Pasokan Teh Berkurang
Berkurangnya pasokan teh ke Maroko diungkapkan Ketua Asosiasi Pengusaha Kopi dan Teh Maroko (Pen Agri), Mohammed Astaib. Menurutnya, pandemi Covid 19 membuat pasokan teh dari Tiongkok terhambat. Stok teh yang tersedia diperkirakan hanya cukup untuk 6 bulan ke depan.

Berdasarkan data yang KBRI di Rabat, jika dibandingkan data impor year on year kuartal 1 (Januari-Maret) 2019 dengan kuartal 1 (Januari-Maret) 2020, dari segi volume impor teh Maroko mengalami penurunan yang cukup signifikan dimana Volume impor kuartal 1 2020 sebesar 13 ribu ton atau mengalami penurunan 45% jika dibandingan dengan volume impor kuartal 1, 2019 yaitu sebesar 24 ribu ton.

Kebutuhan teh Maroko setiap tahunnya menurut Kuasa Usaha Ad-Interm KBRI Rabat, Hanung Nugraha mencapai sekitar 60 ribu ton. Dipenuhi melalui impor dari China sekitar 97% dan Sri Langka 1,6%. Sedangkan konsumsi teh Maroko 98%-nya dari jenis teh hijau ( Gun Powder, Saw Mee dan Chunmee ) dalam bentuk bulk .

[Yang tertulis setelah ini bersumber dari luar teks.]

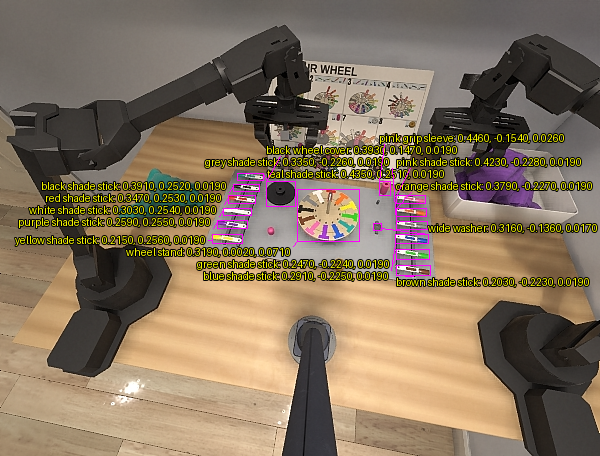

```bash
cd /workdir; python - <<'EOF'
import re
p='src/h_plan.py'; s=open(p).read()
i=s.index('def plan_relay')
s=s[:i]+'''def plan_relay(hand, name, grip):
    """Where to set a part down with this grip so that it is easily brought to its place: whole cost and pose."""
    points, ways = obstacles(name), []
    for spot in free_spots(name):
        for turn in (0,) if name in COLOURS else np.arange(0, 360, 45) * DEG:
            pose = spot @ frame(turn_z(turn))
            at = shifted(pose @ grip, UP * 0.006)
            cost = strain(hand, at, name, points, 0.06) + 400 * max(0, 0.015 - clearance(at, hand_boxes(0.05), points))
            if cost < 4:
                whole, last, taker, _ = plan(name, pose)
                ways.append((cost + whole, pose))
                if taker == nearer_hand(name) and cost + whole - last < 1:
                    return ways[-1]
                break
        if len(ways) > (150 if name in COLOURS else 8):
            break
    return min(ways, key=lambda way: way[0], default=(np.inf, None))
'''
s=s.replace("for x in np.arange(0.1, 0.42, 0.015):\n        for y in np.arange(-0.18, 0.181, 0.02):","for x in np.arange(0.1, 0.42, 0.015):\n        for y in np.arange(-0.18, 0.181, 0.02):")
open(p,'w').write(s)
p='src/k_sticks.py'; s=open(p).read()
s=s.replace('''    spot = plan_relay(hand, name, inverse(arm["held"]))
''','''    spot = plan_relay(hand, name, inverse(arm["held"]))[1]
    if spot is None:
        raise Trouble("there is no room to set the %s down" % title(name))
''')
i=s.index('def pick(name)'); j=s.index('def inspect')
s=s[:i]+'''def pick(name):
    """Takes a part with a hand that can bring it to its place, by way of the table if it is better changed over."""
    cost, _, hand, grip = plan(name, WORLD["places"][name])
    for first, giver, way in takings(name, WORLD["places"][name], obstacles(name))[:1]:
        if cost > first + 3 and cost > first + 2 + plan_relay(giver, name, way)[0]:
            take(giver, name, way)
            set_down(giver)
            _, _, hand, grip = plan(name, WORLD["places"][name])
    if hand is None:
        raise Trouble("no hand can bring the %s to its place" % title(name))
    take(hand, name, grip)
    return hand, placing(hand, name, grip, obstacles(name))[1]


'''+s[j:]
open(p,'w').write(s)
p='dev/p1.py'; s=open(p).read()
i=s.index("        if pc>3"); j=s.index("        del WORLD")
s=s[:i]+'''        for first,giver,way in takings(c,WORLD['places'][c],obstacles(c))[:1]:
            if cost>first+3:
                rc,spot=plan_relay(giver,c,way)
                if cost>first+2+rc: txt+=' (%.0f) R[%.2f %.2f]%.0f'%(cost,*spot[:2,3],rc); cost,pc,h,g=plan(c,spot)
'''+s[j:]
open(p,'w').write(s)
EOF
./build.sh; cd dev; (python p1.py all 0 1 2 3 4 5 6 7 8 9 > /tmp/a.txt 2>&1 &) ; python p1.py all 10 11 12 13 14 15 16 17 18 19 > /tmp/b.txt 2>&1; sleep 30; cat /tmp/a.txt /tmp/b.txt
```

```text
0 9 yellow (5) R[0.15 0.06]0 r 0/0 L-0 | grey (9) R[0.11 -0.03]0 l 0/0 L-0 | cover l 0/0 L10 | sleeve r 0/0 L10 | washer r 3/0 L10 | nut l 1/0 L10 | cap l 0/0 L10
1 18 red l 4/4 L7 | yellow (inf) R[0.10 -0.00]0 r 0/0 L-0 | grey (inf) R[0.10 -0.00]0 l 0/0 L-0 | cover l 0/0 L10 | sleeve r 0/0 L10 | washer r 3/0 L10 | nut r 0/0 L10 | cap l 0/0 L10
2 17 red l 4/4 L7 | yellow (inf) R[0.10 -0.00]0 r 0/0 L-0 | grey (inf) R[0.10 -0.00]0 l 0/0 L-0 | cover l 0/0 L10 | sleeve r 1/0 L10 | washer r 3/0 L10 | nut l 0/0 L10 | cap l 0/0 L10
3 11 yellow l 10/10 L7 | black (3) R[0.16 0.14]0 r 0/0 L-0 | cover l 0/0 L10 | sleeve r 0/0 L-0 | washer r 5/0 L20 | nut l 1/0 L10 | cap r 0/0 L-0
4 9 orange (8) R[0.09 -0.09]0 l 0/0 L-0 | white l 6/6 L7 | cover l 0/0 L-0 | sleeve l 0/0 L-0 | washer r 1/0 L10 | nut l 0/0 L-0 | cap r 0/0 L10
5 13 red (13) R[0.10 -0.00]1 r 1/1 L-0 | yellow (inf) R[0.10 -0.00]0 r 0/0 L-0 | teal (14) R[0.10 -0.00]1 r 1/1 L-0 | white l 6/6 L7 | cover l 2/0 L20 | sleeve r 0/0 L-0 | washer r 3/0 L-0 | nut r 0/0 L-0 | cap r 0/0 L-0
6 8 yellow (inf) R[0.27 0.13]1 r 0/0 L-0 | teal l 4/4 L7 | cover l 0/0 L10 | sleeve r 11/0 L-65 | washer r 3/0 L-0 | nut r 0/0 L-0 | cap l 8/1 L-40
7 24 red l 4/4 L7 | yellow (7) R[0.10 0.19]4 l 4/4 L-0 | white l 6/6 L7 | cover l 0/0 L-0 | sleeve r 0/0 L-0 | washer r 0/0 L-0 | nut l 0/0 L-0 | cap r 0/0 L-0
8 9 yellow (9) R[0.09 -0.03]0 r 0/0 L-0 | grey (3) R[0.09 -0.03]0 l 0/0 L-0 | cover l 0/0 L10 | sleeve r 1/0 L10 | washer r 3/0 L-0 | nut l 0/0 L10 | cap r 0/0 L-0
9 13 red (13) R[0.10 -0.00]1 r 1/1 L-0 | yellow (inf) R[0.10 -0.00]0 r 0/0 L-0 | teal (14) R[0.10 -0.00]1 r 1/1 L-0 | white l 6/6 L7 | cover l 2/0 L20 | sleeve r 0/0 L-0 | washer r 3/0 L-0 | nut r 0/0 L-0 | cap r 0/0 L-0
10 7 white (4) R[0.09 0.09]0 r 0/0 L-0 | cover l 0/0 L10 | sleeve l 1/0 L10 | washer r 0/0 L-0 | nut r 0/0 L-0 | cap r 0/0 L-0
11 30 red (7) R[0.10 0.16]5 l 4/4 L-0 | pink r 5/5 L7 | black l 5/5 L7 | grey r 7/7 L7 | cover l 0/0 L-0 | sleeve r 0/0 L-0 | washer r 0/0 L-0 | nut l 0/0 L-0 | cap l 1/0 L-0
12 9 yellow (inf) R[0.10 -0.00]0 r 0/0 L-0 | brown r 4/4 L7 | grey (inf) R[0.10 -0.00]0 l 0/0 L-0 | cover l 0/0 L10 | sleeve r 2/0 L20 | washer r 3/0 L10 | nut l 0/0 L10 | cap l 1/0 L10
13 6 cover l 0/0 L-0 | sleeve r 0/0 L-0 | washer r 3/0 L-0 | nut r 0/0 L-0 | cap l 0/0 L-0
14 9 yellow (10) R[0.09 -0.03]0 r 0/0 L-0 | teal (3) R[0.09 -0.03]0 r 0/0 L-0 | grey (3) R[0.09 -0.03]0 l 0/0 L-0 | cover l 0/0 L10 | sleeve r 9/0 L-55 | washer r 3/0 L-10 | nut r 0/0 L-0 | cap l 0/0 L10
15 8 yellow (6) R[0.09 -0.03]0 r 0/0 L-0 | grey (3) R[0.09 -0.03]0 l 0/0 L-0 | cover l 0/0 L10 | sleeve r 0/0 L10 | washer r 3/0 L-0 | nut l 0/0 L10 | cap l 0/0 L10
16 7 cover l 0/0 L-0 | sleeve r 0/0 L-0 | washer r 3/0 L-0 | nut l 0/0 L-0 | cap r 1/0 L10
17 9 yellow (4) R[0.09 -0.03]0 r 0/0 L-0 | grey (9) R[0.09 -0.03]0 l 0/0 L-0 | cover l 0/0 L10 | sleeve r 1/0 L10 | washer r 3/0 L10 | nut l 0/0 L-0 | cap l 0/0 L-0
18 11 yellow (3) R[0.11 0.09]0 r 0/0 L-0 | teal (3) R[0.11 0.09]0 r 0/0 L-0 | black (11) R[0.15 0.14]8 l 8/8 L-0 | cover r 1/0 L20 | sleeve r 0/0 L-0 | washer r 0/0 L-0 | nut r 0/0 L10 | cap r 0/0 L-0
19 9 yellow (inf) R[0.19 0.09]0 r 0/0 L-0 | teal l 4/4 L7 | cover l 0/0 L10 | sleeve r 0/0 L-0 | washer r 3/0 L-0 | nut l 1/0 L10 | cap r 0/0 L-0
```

Maroko memang dikenal memiliki budaya konsumsi teh yang cukup tinggi. Rata-rata konsumsi tehnya mencapai 1,2 kg/kapita/tahun, hampir 4 kali lipat konsumsi rata-rata Indonesia. Dengan konsumsi per kapita yang cukup tinggi tersebut menjadikan Maroko sebagai negara pengkonsumsi teh nomor 6 dunia.